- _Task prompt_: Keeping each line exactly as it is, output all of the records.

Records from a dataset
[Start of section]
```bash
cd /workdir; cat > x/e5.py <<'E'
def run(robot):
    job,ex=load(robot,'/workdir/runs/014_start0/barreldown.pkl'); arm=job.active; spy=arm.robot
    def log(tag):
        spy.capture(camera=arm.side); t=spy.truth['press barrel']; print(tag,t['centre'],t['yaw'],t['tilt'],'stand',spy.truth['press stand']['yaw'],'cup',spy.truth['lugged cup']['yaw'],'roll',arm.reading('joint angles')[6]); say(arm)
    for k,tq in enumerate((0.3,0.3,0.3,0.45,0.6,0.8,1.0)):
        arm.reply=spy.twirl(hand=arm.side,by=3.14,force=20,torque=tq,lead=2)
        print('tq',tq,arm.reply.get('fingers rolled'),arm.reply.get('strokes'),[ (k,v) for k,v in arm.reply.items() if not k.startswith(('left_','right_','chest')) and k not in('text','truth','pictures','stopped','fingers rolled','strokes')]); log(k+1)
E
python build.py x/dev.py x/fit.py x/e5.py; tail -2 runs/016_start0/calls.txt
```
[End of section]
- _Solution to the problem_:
```bash
cd /workdir; cat > x/e5.py <<'E'
def run(robot):
    job,ex=load(robot,'/workdir/runs/014_start0/barreldown.pkl'); arm=job.active; spy=arm.robot
    def log(tag):
        spy.capture(camera=arm.side); t=spy.truth['press barrel']; print(tag,t['centre'],t['yaw'],t['tilt'],'stand',spy.truth['press stand']['yaw'],'cup',spy.truth['lugged cup']['yaw'],'roll',arm.reading('joint angles')[6]); say(arm)
    for k,tq in enumerate((0.3,0.3,0.3,0.45,0.6,0.8,1.0)):
        arm.reply=spy.twirl(hand=arm.side,by=3.14,force=20,torque=tq,lead=2)
        print('tq',tq,arm.reply.get('fingers rolled'),arm.reply.get('strokes'),[ (k,v) for k,v in arm.reply.items() if not k.startswith(('left_','right_','chest')) and k not in('text','truth','pictures','stopped','fingers rolled','strokes')]); log(k+1)
E
python build.py x/dev.py x/fit.py x/e5.py; tail -2 runs/016_start0/calls.txt
```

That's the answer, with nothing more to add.